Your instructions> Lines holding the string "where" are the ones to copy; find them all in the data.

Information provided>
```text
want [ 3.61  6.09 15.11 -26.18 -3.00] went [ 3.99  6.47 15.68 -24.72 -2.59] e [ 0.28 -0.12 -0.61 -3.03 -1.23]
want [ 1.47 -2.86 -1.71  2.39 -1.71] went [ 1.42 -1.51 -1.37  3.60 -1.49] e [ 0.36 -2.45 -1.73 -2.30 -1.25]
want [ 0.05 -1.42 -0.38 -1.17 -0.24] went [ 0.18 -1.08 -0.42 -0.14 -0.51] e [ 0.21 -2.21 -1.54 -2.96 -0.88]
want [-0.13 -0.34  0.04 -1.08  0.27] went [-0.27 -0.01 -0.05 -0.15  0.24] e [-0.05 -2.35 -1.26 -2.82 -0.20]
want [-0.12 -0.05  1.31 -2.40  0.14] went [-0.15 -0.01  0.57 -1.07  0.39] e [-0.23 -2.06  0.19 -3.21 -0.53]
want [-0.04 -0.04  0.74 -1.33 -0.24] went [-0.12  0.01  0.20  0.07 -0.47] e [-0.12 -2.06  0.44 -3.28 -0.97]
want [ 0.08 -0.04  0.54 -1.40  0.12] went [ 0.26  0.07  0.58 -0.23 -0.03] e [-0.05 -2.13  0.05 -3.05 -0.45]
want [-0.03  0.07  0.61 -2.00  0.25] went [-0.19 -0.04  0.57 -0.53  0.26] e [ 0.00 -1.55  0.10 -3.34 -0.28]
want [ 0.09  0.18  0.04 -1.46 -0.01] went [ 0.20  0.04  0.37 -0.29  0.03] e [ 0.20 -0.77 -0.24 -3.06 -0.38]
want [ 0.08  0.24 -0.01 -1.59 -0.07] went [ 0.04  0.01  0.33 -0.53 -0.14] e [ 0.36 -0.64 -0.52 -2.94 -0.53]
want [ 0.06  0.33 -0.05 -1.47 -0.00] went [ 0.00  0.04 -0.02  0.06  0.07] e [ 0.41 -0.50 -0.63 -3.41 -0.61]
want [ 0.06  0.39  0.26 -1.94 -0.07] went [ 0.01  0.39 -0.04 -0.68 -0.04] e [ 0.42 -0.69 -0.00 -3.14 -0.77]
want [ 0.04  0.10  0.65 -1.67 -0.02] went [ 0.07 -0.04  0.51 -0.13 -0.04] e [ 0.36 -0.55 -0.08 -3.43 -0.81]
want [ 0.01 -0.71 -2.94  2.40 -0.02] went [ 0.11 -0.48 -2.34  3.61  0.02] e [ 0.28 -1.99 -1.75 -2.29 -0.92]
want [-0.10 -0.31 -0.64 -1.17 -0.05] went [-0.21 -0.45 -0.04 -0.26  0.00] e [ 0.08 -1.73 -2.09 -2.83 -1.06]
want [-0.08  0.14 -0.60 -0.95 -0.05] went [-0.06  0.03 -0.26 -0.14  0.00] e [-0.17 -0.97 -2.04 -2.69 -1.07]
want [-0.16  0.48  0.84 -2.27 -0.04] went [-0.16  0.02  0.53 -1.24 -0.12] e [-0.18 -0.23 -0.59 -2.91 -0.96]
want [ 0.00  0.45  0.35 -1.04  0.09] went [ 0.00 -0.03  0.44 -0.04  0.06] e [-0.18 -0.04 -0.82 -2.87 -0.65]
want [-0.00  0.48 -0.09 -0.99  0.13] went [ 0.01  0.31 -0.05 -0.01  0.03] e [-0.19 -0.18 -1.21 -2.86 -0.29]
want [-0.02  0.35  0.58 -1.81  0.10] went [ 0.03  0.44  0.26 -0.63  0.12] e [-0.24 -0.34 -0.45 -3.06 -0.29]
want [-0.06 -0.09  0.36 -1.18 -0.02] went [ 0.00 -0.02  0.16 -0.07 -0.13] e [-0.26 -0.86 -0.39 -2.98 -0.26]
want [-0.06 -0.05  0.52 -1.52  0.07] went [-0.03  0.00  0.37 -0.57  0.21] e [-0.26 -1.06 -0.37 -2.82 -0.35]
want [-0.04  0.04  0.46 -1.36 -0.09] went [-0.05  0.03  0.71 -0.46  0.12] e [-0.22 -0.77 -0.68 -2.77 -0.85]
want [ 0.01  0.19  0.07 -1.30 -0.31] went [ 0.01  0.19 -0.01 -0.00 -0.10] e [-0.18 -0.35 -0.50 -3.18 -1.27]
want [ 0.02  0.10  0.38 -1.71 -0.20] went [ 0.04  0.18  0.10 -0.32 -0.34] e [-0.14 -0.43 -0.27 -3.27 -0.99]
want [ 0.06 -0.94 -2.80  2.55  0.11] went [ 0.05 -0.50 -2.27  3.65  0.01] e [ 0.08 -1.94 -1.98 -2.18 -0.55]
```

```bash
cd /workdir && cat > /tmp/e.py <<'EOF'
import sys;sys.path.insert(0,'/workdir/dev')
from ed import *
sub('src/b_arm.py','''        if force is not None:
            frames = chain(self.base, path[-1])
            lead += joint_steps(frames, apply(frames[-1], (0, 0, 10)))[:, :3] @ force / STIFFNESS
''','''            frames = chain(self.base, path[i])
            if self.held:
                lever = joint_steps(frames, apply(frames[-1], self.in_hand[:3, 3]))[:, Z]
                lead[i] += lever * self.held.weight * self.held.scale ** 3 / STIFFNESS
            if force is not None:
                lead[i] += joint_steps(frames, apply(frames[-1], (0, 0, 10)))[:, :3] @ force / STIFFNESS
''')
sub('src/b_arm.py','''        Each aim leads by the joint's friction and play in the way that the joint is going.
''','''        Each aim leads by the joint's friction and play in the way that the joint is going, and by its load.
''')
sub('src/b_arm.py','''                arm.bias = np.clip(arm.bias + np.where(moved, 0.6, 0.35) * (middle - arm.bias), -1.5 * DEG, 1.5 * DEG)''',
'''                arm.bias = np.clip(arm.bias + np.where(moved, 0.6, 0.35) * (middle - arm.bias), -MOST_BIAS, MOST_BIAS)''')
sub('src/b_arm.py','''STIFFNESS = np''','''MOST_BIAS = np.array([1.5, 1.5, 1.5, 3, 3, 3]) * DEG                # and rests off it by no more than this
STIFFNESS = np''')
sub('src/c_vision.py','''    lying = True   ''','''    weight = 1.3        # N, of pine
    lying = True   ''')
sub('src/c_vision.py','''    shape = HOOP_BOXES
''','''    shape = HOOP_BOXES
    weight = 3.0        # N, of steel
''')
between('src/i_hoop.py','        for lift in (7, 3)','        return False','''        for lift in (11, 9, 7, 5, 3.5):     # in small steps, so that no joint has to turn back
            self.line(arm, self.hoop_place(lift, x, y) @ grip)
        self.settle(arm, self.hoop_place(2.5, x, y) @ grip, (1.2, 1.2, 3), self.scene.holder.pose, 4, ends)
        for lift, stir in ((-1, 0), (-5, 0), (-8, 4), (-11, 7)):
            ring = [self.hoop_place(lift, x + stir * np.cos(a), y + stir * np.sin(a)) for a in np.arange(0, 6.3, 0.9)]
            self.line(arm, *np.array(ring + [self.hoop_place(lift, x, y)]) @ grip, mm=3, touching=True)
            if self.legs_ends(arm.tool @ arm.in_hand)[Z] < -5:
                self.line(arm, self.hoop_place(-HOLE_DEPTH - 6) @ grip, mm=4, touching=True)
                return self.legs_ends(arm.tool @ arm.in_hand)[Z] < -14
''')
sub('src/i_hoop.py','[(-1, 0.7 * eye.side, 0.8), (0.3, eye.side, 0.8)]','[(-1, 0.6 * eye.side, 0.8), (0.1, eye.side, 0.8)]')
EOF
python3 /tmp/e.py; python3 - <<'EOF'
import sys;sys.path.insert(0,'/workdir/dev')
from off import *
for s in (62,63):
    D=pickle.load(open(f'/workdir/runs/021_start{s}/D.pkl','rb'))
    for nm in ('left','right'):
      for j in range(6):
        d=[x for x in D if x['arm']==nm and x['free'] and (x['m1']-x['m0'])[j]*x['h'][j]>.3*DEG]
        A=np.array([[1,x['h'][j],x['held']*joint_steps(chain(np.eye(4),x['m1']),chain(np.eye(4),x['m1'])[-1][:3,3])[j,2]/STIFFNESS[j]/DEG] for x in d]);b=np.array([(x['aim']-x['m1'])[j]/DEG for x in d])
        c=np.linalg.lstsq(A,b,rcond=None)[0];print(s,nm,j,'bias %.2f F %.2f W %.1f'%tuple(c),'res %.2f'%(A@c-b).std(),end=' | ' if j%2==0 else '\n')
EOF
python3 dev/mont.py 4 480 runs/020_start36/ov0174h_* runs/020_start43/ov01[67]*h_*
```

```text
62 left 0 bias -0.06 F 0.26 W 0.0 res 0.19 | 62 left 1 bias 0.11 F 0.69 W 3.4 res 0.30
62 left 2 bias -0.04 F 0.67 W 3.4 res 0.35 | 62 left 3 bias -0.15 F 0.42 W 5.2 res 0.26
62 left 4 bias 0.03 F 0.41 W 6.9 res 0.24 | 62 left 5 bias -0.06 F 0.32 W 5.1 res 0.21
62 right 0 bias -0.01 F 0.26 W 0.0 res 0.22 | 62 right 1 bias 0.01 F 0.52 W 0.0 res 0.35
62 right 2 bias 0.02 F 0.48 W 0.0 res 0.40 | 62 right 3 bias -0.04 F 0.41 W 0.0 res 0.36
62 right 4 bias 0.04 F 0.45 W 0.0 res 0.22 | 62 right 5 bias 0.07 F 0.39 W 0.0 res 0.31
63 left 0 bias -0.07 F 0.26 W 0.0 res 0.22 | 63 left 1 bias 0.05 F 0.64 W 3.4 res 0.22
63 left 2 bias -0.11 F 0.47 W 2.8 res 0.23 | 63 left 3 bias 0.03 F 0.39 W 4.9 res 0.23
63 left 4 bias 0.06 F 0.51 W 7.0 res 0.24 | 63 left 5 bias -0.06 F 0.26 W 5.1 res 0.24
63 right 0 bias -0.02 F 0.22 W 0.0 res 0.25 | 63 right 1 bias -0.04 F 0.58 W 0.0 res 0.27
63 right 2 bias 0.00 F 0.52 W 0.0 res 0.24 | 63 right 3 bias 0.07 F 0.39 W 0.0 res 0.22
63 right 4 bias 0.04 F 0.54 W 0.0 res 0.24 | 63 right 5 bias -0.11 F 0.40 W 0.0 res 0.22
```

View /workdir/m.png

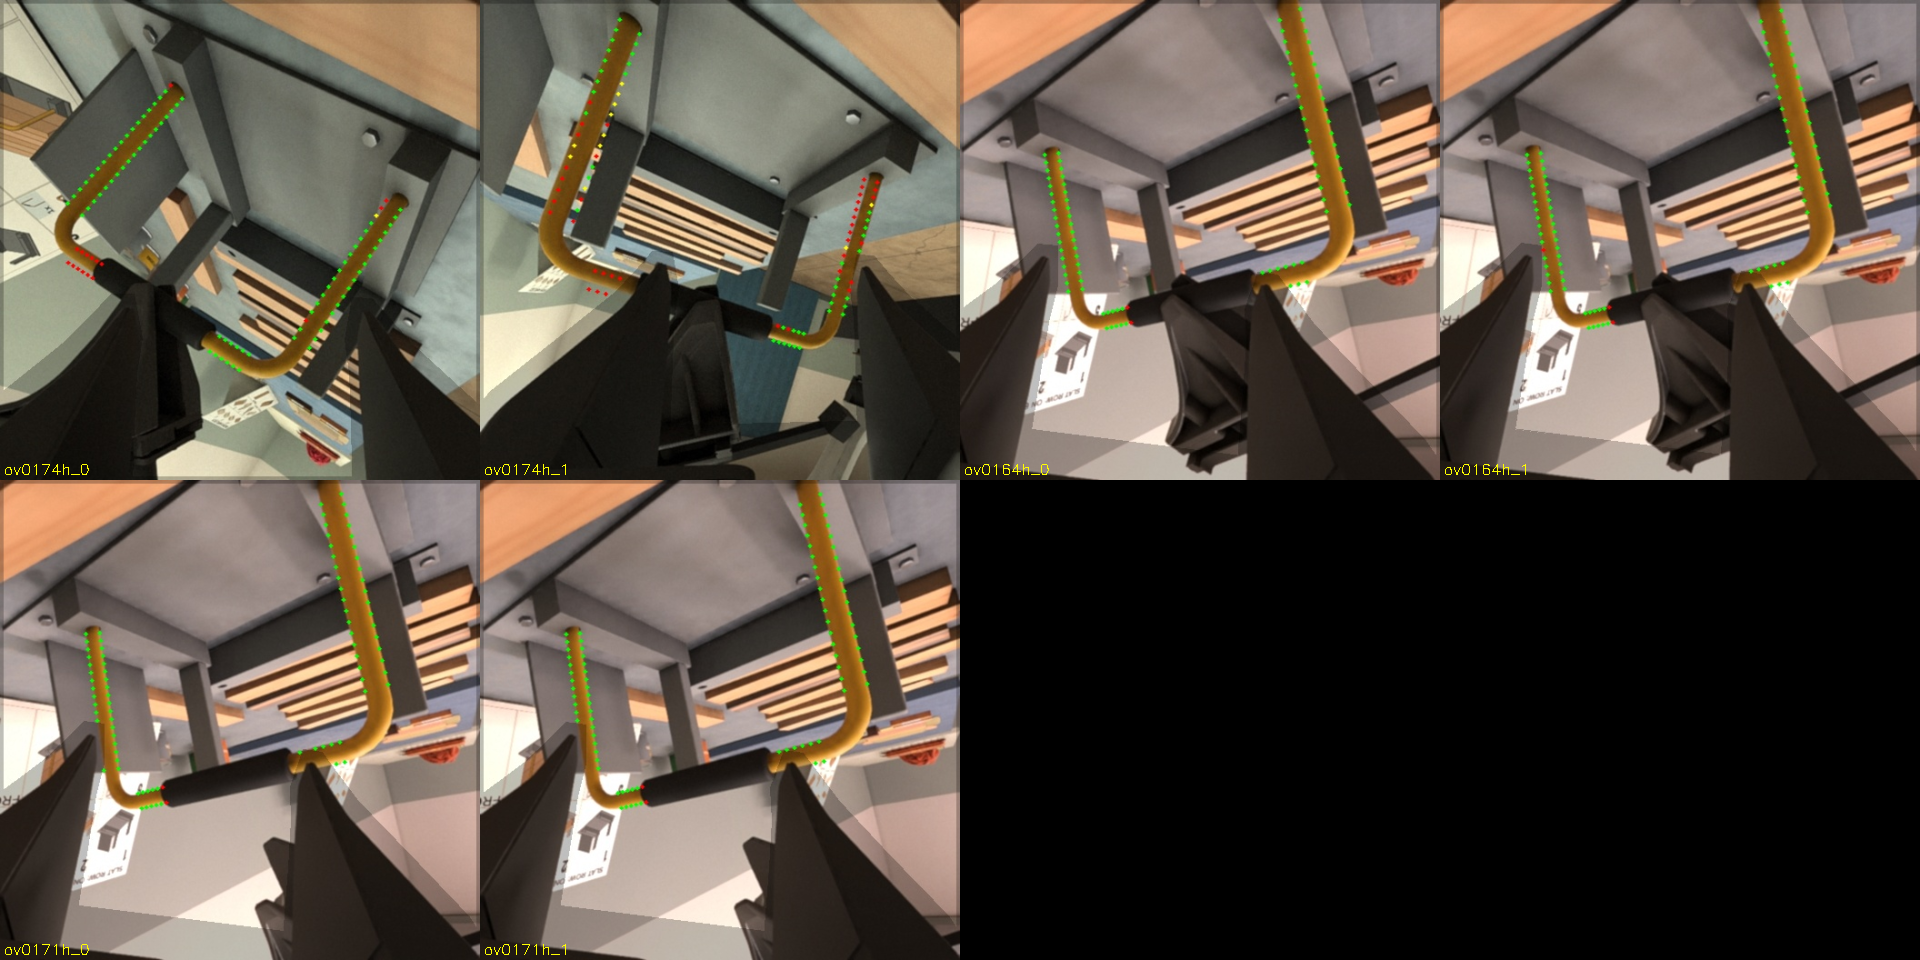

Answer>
sub('src/b_arm.py','''                arm.bias = np.clip(arm.bias + np.where(moved, 0.6, 0.35) * (middle - arm.bias), -1.5 * DEG, 1.5 * DEG)''',
'''                arm.bias = np.clip(arm.bias + np.where(moved, 0.6, 0.35) * (middle - arm.bias), -MOST_BIAS, MOST_BIAS)''')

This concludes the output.